— Le plus grand plaisir de la pêche est de voir le poisson — fendre le flot d’argent de ses rames d’or — et mordre avidement à l’hameçon traître. — Ainsi, nous tendons la ligne à Béatrice qui vient — de se cacher à l’ombre du chèvrefeuille. — Soyez sans crainte, je jouerai bien mon rôle dans le dialogue.
— Eh bien, rapprochons-nous d’elle, pour que son oreille ne perde rien — de la douce et perfide amorce que nous lui destinons.
— Non vraiment, Ursule, elle est trop dédaigneuse ; — crois-moi, elle est d’une humeur aussi farouche et aussi sauvage — que le faucon fauve des rochers.
Mais êtes-vous sûre — que Bénédict aime si profondément Béatrice ?
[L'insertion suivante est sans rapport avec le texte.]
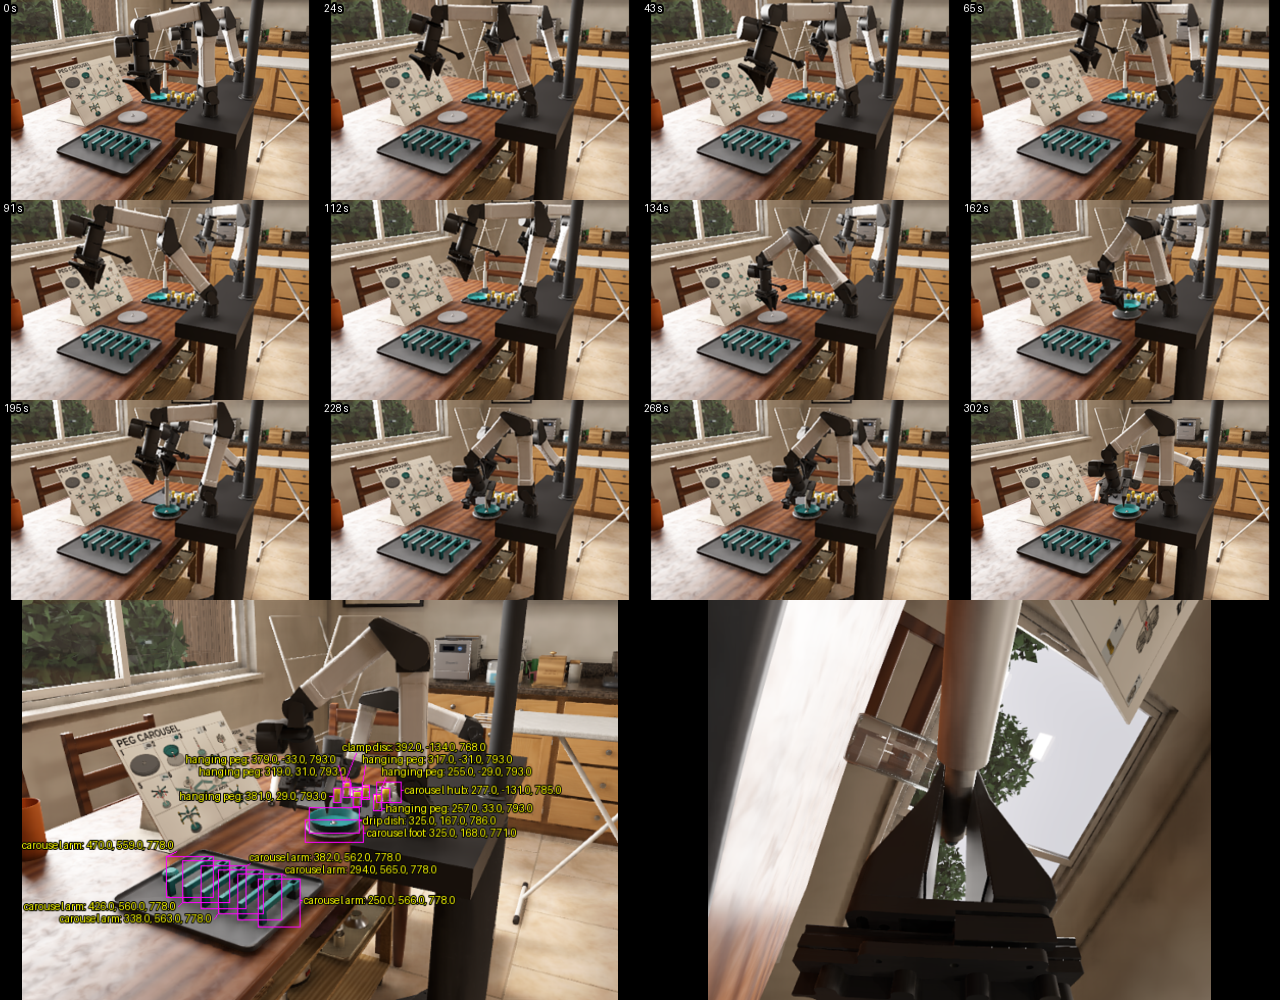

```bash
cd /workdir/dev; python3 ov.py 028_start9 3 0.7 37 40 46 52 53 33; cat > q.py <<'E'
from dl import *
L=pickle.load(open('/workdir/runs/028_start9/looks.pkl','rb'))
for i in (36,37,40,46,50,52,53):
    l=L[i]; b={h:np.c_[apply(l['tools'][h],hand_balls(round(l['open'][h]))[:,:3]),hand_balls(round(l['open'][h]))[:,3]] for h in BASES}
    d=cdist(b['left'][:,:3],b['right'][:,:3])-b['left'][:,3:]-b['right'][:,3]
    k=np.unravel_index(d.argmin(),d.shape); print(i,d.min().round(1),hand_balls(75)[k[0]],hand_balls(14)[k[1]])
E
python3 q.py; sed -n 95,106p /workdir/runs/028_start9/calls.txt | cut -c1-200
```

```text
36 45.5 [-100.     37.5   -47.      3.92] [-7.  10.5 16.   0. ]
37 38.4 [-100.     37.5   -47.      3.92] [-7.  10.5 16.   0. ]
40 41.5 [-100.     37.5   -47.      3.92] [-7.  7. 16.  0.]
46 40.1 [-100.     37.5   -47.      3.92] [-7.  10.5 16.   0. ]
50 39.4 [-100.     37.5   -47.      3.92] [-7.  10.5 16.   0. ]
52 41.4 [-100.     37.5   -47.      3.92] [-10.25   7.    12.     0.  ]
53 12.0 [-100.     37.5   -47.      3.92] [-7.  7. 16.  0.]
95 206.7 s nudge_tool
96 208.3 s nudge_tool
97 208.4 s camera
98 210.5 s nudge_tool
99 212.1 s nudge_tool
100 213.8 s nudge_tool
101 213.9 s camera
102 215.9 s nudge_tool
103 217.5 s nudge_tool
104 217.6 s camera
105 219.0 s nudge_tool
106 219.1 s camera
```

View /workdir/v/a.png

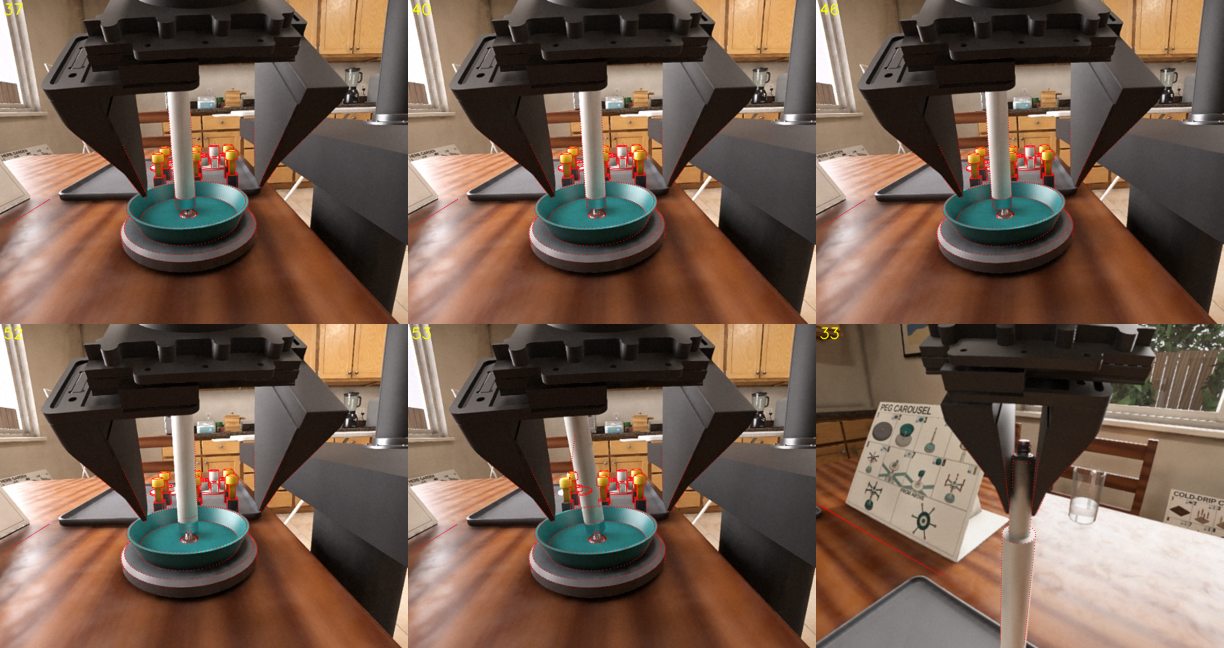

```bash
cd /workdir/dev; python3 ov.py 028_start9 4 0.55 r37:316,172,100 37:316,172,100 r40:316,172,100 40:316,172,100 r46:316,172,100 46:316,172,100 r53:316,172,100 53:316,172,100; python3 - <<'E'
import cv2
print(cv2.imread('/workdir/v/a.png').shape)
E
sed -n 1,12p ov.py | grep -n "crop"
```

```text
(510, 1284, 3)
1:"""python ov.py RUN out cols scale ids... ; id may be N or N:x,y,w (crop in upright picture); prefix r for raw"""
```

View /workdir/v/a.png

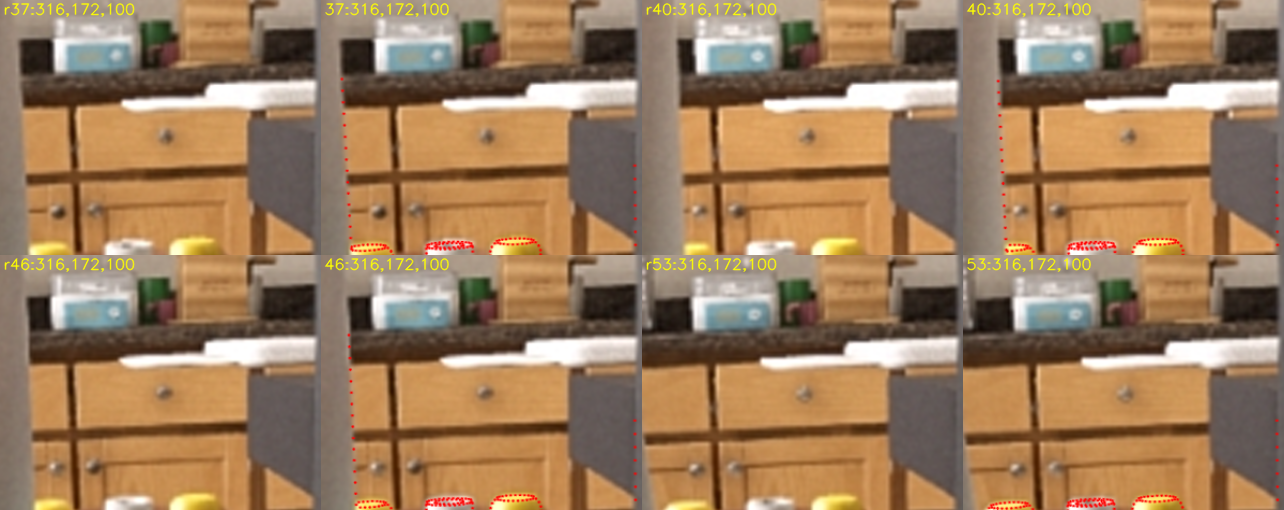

— C’est ce que disent le prince et le seigneur, mon fiancé.
— Et ils vous ont chargée de lui en parler, madame ?
— Ils m’ont priée de l’en instruire ; — mais je leur ai conseillé, s’ils aimaient Bénédict, — de l’engager à lutter contre cette affection, — sans jamais la faire connaître à Béatrice.
— Pourquoi cela ? Ce gentilhomme n’est-il pas — digne d’un lit aussi privilégié — que la couche de Béatrice ?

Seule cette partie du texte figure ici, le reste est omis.